Bugs Commonly Mistaken for Ticks
Several common household pests look enough like ticks to cause alarm. Here’s how to tell them apart:
- Spider beetles: Small, round, and reddish-brown, these genuinely resemble engorged ticks at first glance. But they have six legs, two long antennae, and three body segments. A tick has none of those features.
- Weevils: These small beetles have a distinctive snout and clubbed antennae. They also have six legs and three body regions. The snout alone is a giveaway, since ticks have small, flat mouthparts rather than a protruding nose-like structure.
- Clover mites: Tiny, reddish, and round, clover mites often appear on windowsills in spring. They do have eight legs (they’re also arachnids), but they’re much smaller than ticks, typically bright red or greenish, and they move quickly. Ticks are slow crawlers.
- Bed bugs: Flat and oval like unfed ticks, but bed bugs have six legs, visible antennae, and a segmented body. Their legs are also proportionally longer and more visible.
The fastest rule of thumb: count the legs and look for antennae. Eight legs and no antennae means arachnid. If the creature is also flat, slow-moving, and has only two body regions, you’re almost certainly looking at a tick.
How to Recognize a Tick Bite
Tick bites themselves are painless. Ticks inject a numbing compound when they pierce the skin, so most people never feel the bite happen. You’re far more likely to find the tick still attached than to notice the bite itself. Check your skin after time outdoors, especially behind the ears, along the hairline, in the armpits, behind the knees, and around the waistband.
If the tick has already detached, the bite site usually looks like a small red spot or bump, similar to a mosquito bite. A little redness and swelling right around the bite is a normal skin reaction and doesn’t indicate infection.
The rash to watch for is called erythema migrans, and it shows up in over 70 percent of people who contract Lyme disease. It typically appears 3 to 30 days after the bite and expands over time.
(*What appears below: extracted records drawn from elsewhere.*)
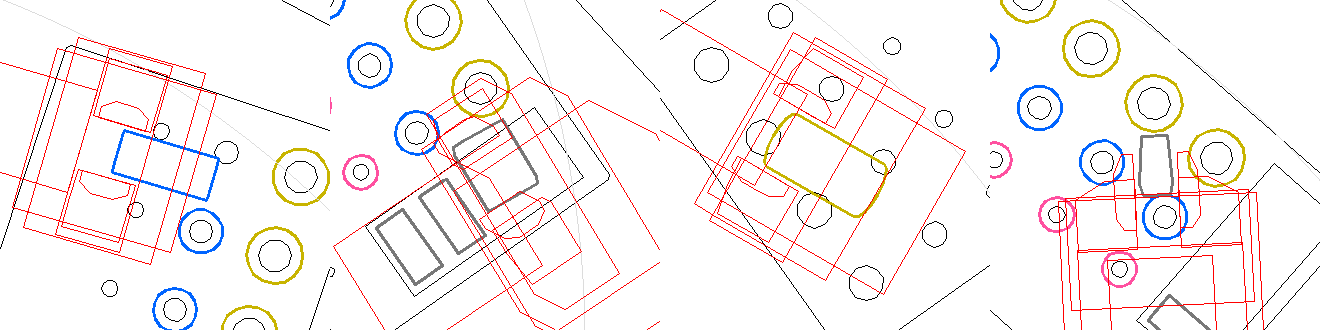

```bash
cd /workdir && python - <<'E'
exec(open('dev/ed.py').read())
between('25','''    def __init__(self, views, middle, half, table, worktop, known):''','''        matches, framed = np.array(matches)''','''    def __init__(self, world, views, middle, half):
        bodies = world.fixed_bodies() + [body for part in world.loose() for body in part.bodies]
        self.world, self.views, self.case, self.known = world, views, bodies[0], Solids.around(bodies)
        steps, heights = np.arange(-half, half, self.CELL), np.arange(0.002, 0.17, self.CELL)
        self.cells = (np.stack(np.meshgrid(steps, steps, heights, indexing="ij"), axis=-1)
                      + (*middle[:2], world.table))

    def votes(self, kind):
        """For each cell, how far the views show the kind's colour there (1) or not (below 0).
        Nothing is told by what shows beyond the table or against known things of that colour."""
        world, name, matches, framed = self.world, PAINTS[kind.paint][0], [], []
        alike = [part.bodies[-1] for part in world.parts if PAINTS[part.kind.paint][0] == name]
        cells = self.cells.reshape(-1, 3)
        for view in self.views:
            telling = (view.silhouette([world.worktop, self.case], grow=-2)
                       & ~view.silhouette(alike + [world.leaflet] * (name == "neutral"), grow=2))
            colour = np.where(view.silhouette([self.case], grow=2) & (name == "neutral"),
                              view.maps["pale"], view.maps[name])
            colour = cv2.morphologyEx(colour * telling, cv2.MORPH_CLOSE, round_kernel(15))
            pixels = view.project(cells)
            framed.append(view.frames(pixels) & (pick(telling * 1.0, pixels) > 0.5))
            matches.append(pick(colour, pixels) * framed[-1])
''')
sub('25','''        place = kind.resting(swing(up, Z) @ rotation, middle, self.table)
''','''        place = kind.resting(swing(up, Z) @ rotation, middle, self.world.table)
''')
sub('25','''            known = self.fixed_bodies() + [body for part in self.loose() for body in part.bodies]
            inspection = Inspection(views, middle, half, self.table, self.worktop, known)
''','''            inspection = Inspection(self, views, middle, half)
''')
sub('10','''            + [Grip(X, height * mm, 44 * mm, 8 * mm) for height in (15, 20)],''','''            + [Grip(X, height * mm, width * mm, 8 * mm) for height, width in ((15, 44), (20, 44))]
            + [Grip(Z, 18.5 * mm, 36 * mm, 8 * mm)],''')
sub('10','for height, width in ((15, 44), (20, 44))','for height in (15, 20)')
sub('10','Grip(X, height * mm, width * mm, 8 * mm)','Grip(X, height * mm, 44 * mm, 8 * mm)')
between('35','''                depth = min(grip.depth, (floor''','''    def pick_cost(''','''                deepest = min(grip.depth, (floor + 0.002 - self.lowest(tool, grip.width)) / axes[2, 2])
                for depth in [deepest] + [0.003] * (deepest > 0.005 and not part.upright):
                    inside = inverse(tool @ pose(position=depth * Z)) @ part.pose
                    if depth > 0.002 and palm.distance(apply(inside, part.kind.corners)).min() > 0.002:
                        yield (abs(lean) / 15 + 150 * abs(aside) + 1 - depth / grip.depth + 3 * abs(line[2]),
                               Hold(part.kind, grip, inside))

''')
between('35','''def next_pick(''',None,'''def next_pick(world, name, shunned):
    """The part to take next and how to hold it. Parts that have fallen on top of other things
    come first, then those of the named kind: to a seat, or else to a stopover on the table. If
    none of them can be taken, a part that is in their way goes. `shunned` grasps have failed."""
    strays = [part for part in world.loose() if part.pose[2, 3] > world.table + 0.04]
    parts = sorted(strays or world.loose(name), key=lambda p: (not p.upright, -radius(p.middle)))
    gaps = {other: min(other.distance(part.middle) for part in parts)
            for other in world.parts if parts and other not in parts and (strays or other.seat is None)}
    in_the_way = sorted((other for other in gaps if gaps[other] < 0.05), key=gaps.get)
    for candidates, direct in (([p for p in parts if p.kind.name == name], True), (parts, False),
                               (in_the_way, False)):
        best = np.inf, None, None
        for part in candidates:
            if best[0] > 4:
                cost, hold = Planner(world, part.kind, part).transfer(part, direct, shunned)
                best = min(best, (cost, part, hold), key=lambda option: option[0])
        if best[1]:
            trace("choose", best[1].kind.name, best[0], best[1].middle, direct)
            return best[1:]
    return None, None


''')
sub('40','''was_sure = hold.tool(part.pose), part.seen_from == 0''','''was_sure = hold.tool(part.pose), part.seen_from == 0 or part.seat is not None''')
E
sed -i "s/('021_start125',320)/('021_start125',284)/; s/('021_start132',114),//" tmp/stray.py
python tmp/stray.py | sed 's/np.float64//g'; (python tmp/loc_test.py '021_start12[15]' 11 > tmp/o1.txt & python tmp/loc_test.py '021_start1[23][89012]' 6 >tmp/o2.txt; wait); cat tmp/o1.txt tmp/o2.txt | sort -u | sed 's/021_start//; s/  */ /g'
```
The classic “bull’s-eye” pattern, a red ring with central clearing, is the most well-known form, but it’s not the only one. The rash can also appear as a solid red oval, an expanding lesion with a central crust, a bluish-hued patch without central clearing, or even multiple rashes at different spots on the body (a sign the infection has spread). Any expanding rash near a known or suspected bite site, regardless of the exact pattern, warrants medical attention.
Getting a Tick Identified
If you’ve removed a tick and want to know the species, several free options exist. The University of Illinois Medical Entomology Lab accepts photos and physical samples for free identification and will even professionally preserve your specimen. Many state university extension programs offer similar services. You can also upload a clear photo to iNaturalist, a community science platform where entomologists and experienced naturalists can help with identification.
For the best photo, place the tick on a white surface (a piece of paper or tape works well) and photograph it from directly above with good lighting. Try to capture the legs, the back markings, and the mouthparts. If you’re saving a physical tick, place it in a sealed bag or small container with a damp cotton ball to prevent it from drying out. Note the date, the body location where it was attached, and roughly how long it may have been feeding. That information helps both with species identification and with any medical follow-up you might need.